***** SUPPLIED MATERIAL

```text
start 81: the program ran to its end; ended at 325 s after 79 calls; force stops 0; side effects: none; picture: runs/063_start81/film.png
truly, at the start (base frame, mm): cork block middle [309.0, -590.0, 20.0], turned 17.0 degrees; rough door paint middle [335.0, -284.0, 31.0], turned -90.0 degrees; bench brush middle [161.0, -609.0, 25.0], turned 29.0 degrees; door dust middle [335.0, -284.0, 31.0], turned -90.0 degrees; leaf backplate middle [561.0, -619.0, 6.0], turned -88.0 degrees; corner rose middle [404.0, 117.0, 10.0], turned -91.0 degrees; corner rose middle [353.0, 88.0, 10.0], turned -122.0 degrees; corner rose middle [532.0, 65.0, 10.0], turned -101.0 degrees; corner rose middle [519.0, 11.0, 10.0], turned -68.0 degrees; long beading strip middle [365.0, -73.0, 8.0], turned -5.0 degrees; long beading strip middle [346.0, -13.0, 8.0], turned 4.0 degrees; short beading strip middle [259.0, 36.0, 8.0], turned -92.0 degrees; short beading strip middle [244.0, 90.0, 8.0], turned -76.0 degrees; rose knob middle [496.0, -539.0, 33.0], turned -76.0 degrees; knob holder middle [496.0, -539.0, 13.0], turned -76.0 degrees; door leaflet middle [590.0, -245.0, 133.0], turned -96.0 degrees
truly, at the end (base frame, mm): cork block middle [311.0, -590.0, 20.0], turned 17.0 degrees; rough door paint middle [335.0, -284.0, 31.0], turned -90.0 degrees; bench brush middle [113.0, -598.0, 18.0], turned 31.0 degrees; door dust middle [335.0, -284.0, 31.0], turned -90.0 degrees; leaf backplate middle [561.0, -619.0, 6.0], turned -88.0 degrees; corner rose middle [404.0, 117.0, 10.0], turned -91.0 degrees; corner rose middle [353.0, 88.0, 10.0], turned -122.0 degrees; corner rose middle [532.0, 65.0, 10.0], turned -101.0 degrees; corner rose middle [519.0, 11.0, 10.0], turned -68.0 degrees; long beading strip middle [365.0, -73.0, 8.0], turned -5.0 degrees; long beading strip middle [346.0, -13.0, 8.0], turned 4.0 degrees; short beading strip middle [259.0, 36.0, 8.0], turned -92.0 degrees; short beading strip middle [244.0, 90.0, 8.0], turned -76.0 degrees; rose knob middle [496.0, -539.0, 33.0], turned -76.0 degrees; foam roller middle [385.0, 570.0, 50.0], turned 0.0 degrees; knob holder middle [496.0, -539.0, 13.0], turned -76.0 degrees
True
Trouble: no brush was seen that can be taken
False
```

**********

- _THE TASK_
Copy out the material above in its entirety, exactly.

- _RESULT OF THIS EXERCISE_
```text
start 81: the program ran to its end; ended at 325 s after 79 calls; force stops 0; side effects: none; picture: runs/063_start81/film.png
truly, at the start (base frame, mm): cork block middle [309.0, -590.0, 20.0], turned 17.0 degrees; rough door paint middle [335.0, -284.0, 31.0], turned -90.0 degrees; bench brush middle [161.0, -609.0, 25.0], turned 29.0 degrees; door dust middle [335.0, -284.0, 31.0], turned -90.0 degrees; leaf backplate middle [561.0, -619.0, 6.0], turned -88.0 degrees; corner rose middle [404.0, 117.0, 10.0], turned -91.0 degrees; corner rose middle [353.0, 88.0, 10.0], turned -122.0 degrees; corner rose middle [532.0, 65.0, 10.0], turned -101.0 degrees; corner rose middle [519.0, 11.0, 10.0], turned -68.0 degrees; long beading strip middle [365.0, -73.0, 8.0], turned -5.0 degrees; long beading strip middle [346.0, -13.0, 8.0], turned 4.0 degrees; short beading strip middle [259.0, 36.0, 8.0], turned -92.0 degrees; short beading strip middle [244.0, 90.0, 8.0], turned -76.0 degrees; rose knob middle [496.0, -539.0, 33.0], turned -76.0 degrees; knob holder middle [496.0, -539.0, 13.0], turned -76.0 degrees; door leaflet middle [590.0, -245.0, 133.0], turned -96.0 degrees
truly, at the end (base frame, mm): cork block middle [311.0, -590.0, 20.0], turned 17.0 degrees; rough door paint middle [335.0, -284.0, 31.0], turned -90.0 degrees; bench brush middle [113.0, -598.0, 18.0], turned 31.0 degrees; door dust middle [335.0, -284.0, 31.0], turned -90.0 degrees; leaf backplate middle [561.0, -619.0, 6.0], turned -88.0 degrees; corner rose middle [404.0, 117.0, 10.0], turned -91.0 degrees; corner rose middle [353.0, 88.0, 10.0], turned -122.0 degrees; corner rose middle [532.0, 65.0, 10.0], turned -101.0 degrees; corner rose middle [519.0, 11.0, 10.0], turned -68.0 degrees; long beading strip middle [365.0, -73.0, 8.0], turned -5.0 degrees; long beading strip middle [346.0, -13.0, 8.0], turned 4.0 degrees; short beading strip middle [259.0, 36.0, 8.0], turned -92.0 degrees; short beading strip middle [244.0, 90.0, 8.0], turned -76.0 degrees; rose knob middle [496.0, -539.0, 33.0], turned -76.0 degrees; foam roller middle [385.0, 570.0, 50.0], turned 0.0 degrees; knob holder middle [496.0, -539.0, 13.0], turned -76.0 degrees
True
Trouble: no brush was seen that can be taken
False
```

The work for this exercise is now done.